A friend of mine posted this snippet regarding the question: “If you could invite a famous writer or artist (dead or alive) to dinner who would it be?”
From New York Times Book Review’s Chuck Klosterman:
“The only problem is that dead people might not understand what was going on, why they were suddenly alive, or why they were being forced to make conversation with some bozo at a weird dinner party. They might just sit there and scream for two hours. And even if they kept it together, I’m sure they’d be highly distracted. If I invite Edgar Allan Poe to dinner, it seems possible he’d spend the whole time expressing amazement over the restaurant’s air conditioning.”
I’m far from an expert on Poe but I imagine, if you took him to dinner at a modern restaurant he’d be far more alarmed by the menu items than the air-conditioning.
Dinner with Poe
“Dandelion salad? Thirty-four dollars and fifty cents? Highway robbery! Call forth the proprietor! He deserves a tongue lashing. I was assured that my return to this vile and wretched planet merited a meal at Manhattan’s finest establishment.”

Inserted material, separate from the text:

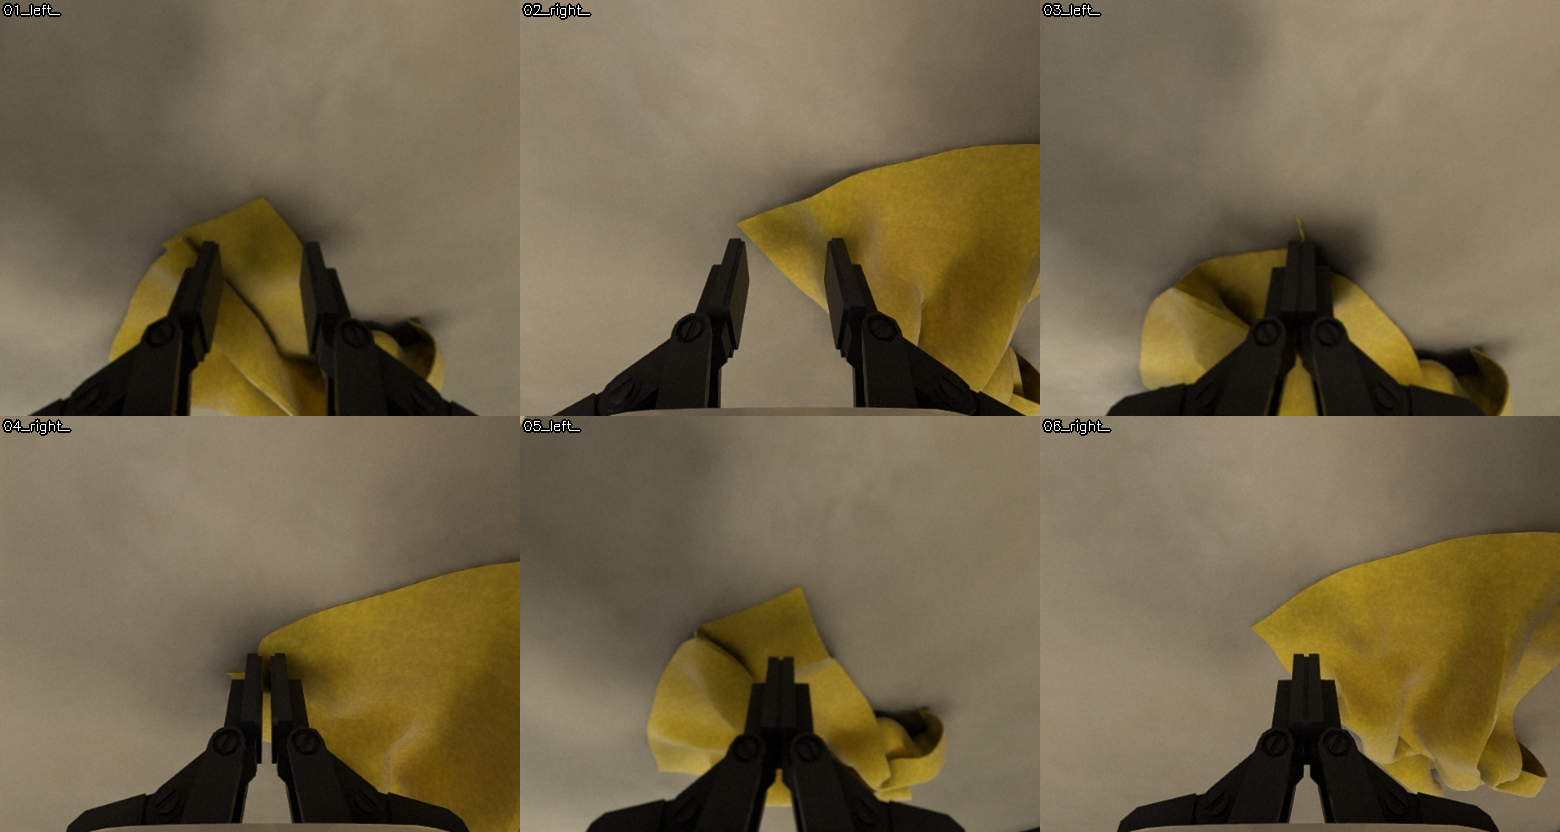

“But Mr. Poe. This is the finest ⏤”
“My morning repast, delivered ‘complimentary” to my chamber without my even having made a request, consisted of a plateful of delightfully crispy bacon, sweet rolls the likes of which I’ve not beheld since brief childhood, a full pot of coffee with pitchers of cream and sugar and even, fruit. Not one damned and cursed dandelion. And I was encouraged to dine in bed ⏤ to rest from my ordeal ⏤ in bedding as soft as the satin in my beloved Virginia’s coffin,” he paused “Where is my love? If I must be dragged from endless rest, why couldn’t she also be reconstituted by foul alchemy? Once again to cuddle, if just for a day. It was many and many a year ago, in a kingdom by the sea.”
“Ah, um …” The man in charge of Harvard’s annual Dinner With Your Favorite Author event didn’t know how to respond. The year before they had brought back both Elizabeth Barrett Browning and Robert Browning at the insistence of an exceedingly wealthy donor. But at least they were both adults. At the height of his creative output (which was when the bidders demanded their interviews) Poe was married to a thirteen year old.
Luckily they were rescued from having to explain the Me-Too movement by the arrival of the high bidder and introductions were made.
Much to the organizer’s distress, Poe scowled at the high bidder. “You have made a donation to a university to converse with me?” I, who scarcely eked out a living ⏤ oft reduced to consuming only dandelion soup ⏤”
You’re a legend now, Mr. Poe.”
“A legend? What damsel in distress have I saved or battle charge have I led? Sir, I daresay you have been swindled. Did I not see beggars on the streets? Did I not see mere children selling their bodies and men, even some women, drinking spirits directly from a bottle in the middle of the day. I say onto you – entirely too many dandelions are consumed in this time and place and you’re all quite mad!